Thursday, December 06, 2007
There is always something that rivets attention to news of a suicide bombing. After all, an immense amount of belief in a cause, however misguided, is required to blow one’s own body in smithereens in the process of attempting to inflict the same fate on others. This is all the more true when the suicide bomber is a woman. Around the world, the involvement of women in terrorism and violence of all kinds is still, on the whole, considerably lower than that of men — and when an incident in which a woman is the perpetrator takes place, it immediately makes a splash. Pakistan has heard talk of female ‘suicide bombers’ before, including the story of the two young daughters of a Karachi banker who were reportedly ‘picked up’ in Swat in June 2005, and remained ‘missing’ for many months amidst allegations that they had been trained as suicide bombers. The girls ‘reappeared’ early in 2006, and little more has been heard of the matter since. The possibility of other women being used as suicide bombers has also been discussed, and most recently came up after a ‘burqa’-clad man, initially believed to be a woman, blew himself up a few weeks ago in Bannu.
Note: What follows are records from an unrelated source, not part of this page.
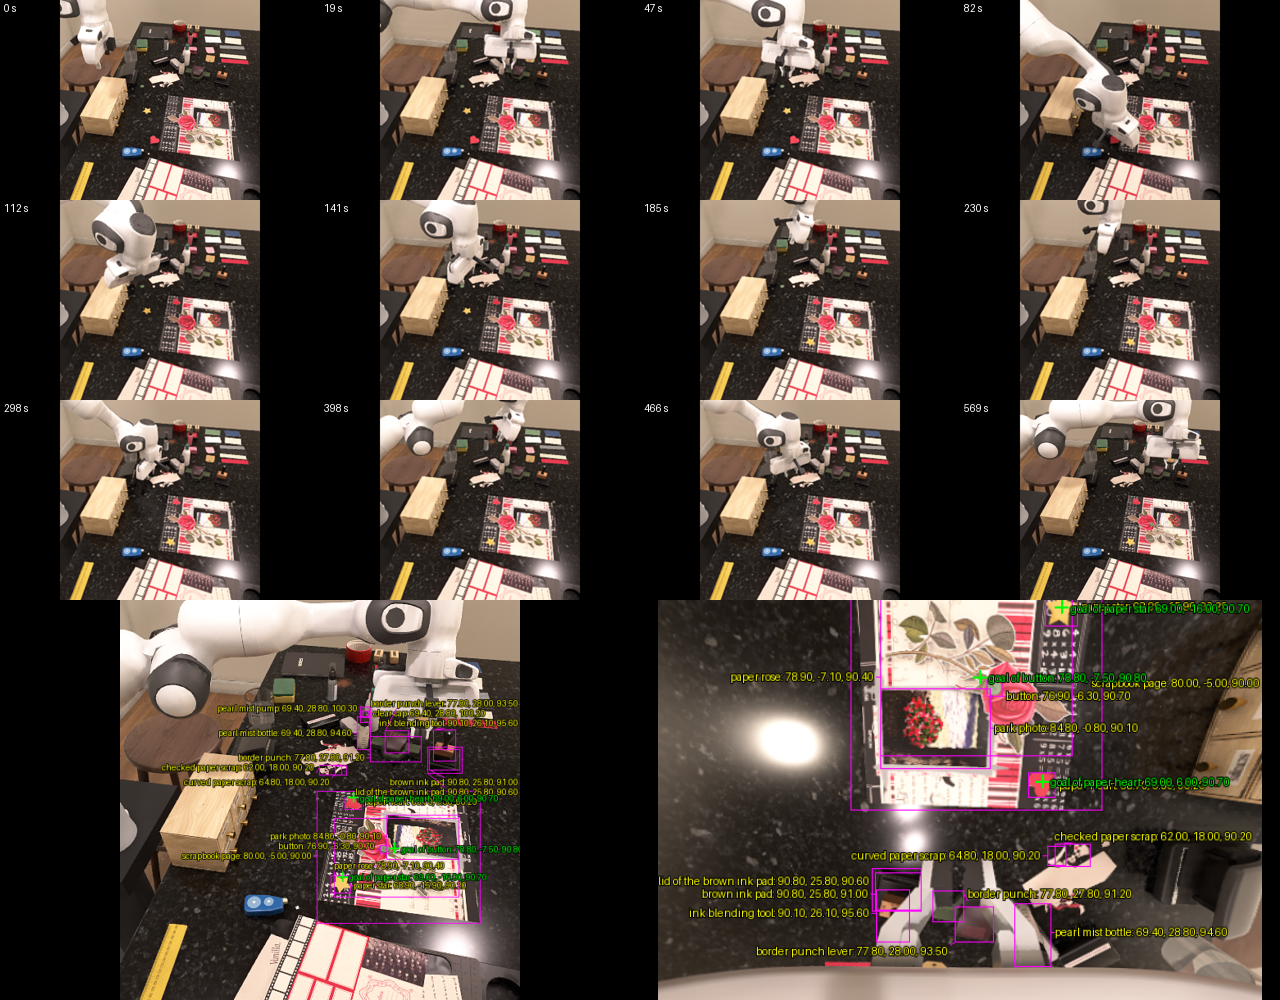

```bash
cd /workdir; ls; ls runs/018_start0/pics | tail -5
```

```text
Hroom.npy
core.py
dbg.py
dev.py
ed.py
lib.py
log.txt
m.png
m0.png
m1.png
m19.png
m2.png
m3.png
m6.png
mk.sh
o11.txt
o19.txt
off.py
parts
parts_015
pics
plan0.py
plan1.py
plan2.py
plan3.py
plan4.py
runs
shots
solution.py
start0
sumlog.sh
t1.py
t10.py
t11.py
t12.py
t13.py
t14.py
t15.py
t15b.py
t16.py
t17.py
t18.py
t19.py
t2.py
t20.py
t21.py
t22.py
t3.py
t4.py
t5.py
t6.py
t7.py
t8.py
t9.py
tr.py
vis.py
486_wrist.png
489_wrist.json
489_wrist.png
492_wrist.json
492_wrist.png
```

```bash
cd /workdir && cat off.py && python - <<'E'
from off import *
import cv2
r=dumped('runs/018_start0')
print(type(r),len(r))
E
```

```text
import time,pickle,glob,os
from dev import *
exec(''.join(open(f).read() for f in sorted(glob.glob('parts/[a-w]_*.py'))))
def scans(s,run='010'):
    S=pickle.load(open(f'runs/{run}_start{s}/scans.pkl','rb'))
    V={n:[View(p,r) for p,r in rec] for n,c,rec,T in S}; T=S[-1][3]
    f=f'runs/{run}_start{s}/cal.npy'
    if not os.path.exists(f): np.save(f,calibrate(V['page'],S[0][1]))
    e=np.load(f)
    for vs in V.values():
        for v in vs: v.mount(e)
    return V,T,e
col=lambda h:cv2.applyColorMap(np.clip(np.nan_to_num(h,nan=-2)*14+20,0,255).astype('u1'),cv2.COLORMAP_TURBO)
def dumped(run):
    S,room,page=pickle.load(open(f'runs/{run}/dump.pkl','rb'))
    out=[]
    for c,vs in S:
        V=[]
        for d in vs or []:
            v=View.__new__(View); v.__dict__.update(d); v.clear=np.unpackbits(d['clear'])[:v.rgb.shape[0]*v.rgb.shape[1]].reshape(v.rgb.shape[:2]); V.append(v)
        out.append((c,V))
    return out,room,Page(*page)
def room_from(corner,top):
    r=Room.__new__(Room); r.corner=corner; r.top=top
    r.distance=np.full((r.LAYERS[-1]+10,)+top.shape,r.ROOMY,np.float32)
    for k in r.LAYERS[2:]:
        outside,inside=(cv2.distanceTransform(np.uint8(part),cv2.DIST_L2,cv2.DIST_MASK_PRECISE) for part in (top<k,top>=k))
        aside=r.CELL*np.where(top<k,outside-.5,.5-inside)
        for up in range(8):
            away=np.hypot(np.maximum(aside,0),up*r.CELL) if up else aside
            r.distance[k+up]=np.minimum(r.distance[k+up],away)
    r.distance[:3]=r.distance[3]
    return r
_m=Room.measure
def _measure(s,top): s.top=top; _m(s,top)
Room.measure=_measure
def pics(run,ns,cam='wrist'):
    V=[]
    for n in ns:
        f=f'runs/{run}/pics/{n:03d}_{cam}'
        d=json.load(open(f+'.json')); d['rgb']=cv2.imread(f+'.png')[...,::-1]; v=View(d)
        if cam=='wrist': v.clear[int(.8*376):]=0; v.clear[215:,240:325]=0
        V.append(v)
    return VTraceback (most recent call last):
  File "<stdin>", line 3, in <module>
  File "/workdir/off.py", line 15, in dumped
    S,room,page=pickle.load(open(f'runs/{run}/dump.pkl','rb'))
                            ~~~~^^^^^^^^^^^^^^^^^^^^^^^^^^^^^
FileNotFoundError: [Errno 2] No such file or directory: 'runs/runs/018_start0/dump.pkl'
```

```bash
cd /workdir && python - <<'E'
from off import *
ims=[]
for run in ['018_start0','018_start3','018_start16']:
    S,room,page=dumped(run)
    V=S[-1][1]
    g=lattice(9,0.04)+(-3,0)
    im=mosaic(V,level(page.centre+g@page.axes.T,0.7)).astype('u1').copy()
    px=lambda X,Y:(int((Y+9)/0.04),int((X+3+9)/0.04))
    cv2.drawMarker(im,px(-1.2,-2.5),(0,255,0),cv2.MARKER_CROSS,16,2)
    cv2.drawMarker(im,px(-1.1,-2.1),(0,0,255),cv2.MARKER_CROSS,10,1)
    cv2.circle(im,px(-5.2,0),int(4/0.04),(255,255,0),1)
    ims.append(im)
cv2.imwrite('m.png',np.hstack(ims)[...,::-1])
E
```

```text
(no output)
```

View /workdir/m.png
But now that a woman has actually carried out a suicide bombing, at a check post in Peshawar’s highly-secured military cantonment area and near the offices of a sensitive agency, it is clear that the already-immense security threat faced in the country has suddenly multiplied. The fact of life in the country is that, largely due to cultural norms, women are able to avoid many of the checks that men are more regularly subjected to. It is also true that, many times, vehicles occupied by women are not stopped at check points for a search or other scrutiny. The same immunity enjoyed by women has been used effectively by organizations engaged in militancy at other times and in other places. Algerian freedom fighters, battling French colonial rule in the late 1950s and early 1960s, used veiled women activists to enter public places to carry out terrorist attacks. Some reports suggest that it was for the same reasons that the LTTE deployed a woman for the 1991 assassination of former Indian prime minister Rajiv Gandhi, who was killed when the bomber blew herself up as she approached the leader with a garland.
It would seem then that the extremist organizations, which in Pakistan have been so successful in motivating and sending out suicide bombers across the country, are too choosing women to carry out the same evil deeds. The licence available to women to pass unhindered through various security checks, particularly since female staff is not always available, makes them the ideal candidates to carry out attacks of this kind. Mercifully, the bombing carried out by the still unidentified woman in Peshawar claimed no lives other than her own. But the fact that she carried out the blast underscores the success of organizations engaged in such crimes in recruiting women, and, as such, draws attention to the need to alter standard security protocol in the country before another such bombing takes policemen on duty by surprise and adds to the terrible loss of life already inflicted by suicide attacks that have taken place across the country.